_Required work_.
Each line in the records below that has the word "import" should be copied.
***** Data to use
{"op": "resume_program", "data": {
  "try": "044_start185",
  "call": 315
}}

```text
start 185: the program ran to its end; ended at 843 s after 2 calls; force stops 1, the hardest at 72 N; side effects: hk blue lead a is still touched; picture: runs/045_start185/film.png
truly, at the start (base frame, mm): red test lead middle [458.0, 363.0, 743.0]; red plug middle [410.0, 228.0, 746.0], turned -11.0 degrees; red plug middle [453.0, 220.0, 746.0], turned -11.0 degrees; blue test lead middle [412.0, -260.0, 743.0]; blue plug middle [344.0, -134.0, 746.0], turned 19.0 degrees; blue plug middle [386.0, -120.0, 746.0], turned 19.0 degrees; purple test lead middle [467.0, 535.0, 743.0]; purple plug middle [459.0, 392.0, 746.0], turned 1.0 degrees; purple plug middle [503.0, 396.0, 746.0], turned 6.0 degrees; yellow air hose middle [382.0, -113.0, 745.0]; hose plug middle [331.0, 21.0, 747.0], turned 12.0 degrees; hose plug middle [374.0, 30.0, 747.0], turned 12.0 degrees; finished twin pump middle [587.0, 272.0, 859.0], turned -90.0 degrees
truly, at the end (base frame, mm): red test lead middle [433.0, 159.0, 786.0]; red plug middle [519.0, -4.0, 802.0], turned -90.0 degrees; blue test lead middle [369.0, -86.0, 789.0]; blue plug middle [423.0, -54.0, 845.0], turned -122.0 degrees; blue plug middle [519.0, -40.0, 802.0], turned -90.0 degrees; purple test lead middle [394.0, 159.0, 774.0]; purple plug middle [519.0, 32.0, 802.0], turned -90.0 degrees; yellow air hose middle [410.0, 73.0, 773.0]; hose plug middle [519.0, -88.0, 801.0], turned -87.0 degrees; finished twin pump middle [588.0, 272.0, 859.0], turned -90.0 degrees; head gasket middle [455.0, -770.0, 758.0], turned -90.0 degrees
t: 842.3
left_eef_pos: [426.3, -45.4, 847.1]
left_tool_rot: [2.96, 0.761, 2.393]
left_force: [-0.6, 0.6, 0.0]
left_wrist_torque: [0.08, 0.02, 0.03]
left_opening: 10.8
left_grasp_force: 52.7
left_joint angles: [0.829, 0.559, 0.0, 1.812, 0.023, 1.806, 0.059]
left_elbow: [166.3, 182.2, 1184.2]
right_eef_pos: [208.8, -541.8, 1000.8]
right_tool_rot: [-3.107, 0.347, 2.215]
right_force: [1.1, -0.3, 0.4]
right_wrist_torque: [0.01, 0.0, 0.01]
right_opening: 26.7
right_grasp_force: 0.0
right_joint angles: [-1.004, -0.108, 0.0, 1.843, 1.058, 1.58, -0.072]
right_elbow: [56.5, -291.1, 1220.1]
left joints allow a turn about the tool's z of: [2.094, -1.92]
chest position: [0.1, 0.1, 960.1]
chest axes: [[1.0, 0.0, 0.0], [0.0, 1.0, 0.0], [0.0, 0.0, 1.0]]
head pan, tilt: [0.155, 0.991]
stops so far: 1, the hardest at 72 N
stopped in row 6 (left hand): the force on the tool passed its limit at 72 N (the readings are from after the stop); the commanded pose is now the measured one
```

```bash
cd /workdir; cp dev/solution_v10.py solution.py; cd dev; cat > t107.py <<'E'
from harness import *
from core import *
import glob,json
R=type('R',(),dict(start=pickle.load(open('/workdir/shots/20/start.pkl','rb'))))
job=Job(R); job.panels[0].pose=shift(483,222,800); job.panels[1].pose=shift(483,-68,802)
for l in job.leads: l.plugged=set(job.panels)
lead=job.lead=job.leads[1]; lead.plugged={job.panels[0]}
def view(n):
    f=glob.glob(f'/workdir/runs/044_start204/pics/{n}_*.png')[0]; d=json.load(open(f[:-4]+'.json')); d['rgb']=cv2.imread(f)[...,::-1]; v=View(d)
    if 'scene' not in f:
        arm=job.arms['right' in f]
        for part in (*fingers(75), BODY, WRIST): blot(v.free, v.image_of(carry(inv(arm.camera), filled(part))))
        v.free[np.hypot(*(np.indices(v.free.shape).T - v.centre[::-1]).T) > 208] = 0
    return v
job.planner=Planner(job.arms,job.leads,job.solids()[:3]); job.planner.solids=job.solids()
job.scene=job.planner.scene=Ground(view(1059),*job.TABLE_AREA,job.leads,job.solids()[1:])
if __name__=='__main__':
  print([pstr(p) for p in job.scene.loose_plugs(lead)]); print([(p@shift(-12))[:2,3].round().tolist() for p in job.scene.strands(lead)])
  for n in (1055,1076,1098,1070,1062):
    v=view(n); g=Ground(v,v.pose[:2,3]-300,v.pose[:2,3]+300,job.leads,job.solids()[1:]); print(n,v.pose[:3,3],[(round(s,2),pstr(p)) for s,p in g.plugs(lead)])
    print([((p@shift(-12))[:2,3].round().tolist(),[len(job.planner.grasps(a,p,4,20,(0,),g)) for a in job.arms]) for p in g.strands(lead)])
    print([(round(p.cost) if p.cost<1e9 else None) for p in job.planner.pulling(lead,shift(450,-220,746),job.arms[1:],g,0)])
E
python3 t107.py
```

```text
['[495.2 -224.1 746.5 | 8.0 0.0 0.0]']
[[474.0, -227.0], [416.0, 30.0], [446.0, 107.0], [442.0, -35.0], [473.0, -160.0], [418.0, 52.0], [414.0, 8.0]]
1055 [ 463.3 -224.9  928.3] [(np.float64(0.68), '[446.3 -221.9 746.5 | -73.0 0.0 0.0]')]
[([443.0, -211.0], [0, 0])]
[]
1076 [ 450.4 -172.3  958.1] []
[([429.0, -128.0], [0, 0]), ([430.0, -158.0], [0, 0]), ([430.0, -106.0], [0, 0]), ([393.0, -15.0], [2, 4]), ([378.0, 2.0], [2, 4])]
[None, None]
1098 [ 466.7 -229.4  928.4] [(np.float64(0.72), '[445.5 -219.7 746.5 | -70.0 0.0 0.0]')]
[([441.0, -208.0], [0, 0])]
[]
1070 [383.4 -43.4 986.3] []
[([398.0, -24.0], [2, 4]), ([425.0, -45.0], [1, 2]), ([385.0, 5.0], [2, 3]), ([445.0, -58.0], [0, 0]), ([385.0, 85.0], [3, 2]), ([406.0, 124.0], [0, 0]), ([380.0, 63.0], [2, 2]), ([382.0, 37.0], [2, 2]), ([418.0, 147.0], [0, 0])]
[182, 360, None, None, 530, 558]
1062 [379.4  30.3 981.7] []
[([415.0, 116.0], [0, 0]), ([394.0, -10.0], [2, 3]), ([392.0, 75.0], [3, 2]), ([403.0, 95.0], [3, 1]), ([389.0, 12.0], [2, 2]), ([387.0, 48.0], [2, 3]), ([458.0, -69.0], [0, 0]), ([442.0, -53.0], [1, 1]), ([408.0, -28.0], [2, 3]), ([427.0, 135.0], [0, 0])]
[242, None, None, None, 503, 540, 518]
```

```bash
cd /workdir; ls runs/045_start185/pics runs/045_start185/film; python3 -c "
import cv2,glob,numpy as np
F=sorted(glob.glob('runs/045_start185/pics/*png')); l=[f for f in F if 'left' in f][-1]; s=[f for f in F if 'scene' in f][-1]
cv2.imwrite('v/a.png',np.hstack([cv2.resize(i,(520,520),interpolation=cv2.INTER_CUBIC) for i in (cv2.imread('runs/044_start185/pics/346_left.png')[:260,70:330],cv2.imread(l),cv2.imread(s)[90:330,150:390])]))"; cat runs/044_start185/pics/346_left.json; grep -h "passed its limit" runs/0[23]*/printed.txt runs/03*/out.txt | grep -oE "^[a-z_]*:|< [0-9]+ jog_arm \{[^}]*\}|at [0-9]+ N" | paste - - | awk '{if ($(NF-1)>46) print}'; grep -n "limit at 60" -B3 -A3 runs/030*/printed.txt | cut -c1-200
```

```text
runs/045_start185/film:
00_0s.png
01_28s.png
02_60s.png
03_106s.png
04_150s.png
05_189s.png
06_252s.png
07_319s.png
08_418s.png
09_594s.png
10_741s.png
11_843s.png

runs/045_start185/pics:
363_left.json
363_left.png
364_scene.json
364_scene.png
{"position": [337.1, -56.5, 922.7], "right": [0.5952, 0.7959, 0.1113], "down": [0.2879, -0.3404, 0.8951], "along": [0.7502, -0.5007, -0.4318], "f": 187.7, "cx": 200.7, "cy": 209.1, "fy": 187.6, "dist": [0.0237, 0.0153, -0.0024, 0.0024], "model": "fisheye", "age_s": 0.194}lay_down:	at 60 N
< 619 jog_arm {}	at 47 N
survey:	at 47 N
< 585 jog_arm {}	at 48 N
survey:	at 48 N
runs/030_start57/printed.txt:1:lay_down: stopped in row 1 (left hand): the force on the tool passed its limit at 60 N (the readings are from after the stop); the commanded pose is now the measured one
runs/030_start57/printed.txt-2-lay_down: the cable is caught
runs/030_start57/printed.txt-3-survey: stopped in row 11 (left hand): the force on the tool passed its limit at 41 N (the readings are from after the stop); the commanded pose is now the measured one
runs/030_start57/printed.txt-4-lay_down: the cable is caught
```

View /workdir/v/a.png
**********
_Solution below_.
from harness import *
from core import *
import glob,json
import cv2,glob,numpy as np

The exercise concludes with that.